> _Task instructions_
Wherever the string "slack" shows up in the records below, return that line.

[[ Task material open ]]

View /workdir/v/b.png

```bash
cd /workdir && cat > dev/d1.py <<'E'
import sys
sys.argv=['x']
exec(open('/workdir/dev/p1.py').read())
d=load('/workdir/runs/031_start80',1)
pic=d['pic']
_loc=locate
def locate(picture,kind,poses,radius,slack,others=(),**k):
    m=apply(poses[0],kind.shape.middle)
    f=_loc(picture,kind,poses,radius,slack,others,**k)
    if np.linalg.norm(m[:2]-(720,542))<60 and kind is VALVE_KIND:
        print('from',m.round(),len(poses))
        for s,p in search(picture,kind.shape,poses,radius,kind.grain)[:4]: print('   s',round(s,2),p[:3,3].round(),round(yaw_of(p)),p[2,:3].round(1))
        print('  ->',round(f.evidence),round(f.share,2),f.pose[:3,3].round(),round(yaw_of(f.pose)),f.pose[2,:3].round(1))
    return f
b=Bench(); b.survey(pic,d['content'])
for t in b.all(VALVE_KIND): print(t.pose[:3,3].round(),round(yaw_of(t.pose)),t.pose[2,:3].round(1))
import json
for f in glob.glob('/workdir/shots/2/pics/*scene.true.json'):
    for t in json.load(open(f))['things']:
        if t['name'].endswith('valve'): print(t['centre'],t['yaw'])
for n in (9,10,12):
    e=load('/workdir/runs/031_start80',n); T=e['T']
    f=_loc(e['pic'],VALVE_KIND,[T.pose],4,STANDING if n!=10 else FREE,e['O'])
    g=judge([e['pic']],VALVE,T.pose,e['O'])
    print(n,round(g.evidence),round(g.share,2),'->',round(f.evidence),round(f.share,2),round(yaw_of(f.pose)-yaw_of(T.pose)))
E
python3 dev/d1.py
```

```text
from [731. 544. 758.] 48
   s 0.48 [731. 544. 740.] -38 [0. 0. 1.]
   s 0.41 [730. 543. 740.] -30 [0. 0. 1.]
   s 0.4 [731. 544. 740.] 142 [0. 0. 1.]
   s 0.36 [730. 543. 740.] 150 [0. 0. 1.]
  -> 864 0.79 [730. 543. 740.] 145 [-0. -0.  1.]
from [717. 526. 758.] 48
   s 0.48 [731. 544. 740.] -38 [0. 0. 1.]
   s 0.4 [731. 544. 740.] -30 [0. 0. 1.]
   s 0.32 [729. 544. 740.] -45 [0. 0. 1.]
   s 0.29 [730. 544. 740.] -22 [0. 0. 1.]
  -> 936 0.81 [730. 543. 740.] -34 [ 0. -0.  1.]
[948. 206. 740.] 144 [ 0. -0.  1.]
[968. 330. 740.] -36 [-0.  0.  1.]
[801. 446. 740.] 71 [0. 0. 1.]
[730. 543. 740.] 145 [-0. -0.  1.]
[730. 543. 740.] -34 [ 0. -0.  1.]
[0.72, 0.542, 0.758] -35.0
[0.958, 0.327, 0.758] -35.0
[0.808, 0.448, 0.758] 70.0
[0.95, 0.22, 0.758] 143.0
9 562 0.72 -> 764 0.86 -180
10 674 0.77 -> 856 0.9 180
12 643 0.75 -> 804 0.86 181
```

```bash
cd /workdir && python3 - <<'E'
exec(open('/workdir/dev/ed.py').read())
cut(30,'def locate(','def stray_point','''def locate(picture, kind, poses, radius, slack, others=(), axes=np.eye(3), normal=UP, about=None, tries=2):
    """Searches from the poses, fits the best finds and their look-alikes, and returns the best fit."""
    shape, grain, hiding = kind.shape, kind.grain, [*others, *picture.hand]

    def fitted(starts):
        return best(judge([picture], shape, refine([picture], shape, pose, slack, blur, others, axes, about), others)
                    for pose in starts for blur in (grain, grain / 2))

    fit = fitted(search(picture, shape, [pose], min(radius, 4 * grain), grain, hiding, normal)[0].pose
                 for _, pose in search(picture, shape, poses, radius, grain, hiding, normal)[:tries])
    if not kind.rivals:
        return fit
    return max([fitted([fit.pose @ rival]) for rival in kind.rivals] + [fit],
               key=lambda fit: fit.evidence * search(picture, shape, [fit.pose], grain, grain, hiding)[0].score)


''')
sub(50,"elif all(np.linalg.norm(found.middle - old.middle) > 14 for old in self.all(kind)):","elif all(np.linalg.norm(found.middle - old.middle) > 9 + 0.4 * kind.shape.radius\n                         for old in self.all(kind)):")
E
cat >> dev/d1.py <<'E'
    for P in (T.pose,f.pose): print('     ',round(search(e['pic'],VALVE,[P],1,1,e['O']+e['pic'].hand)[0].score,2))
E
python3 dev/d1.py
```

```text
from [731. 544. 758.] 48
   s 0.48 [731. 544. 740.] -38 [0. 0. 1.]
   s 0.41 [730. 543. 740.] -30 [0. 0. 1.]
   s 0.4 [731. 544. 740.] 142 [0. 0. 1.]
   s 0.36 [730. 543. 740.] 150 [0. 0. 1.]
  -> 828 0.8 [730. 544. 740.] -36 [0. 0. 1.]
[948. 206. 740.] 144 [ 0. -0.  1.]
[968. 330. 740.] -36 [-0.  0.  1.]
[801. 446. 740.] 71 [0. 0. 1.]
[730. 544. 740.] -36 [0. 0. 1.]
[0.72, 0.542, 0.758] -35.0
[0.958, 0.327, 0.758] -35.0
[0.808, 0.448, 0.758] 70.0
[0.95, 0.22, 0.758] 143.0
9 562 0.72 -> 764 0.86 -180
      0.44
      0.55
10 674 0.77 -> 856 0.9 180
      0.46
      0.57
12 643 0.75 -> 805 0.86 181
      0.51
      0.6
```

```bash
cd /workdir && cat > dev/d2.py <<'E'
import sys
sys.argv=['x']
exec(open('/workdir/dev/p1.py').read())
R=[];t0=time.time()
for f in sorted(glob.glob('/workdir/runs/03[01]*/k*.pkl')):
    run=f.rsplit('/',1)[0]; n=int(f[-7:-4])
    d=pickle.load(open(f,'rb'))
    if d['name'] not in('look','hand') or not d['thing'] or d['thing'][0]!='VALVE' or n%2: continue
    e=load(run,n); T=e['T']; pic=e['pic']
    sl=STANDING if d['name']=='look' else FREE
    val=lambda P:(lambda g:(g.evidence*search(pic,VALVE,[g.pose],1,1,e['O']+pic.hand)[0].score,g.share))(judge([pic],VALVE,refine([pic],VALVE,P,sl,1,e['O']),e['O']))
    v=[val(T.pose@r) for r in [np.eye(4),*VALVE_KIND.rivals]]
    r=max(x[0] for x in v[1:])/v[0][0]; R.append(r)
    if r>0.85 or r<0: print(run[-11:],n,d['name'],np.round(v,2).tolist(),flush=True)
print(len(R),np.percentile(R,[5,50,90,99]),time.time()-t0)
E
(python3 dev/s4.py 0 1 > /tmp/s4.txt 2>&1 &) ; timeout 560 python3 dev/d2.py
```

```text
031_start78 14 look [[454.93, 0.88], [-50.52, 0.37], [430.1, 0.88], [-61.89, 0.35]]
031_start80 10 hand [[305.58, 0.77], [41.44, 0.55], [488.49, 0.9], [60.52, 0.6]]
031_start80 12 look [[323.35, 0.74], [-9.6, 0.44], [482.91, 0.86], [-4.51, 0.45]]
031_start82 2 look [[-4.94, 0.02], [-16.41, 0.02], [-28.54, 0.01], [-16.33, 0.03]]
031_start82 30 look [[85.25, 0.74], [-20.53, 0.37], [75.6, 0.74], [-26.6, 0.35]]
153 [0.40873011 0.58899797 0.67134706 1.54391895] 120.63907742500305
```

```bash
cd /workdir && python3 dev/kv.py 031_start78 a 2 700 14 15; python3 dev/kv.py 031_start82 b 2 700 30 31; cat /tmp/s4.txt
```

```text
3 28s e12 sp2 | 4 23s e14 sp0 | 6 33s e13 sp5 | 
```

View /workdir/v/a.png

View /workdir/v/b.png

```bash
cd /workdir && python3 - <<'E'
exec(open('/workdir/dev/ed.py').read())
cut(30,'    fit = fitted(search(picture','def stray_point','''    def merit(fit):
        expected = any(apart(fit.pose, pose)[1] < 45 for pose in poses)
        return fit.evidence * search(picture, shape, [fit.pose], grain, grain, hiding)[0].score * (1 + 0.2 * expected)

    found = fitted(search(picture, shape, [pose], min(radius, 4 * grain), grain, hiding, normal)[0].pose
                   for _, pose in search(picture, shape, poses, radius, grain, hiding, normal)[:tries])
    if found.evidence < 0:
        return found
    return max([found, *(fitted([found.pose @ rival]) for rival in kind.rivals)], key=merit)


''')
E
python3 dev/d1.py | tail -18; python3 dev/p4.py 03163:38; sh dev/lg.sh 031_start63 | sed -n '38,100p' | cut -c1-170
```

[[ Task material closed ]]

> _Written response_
def locate(picture,kind,poses,radius,slack,others=(),**k):
    f=_loc(picture,kind,poses,radius,slack,others,**k)
cut(30,'def locate(','def stray_point','''def locate(picture, kind, poses, radius, slack, others=(), axes=np.eye(3), normal=UP, about=None, tries=2):
        return best(judge([picture], shape, refine([picture], shape, pose, slack, blur, others, axes, about), others)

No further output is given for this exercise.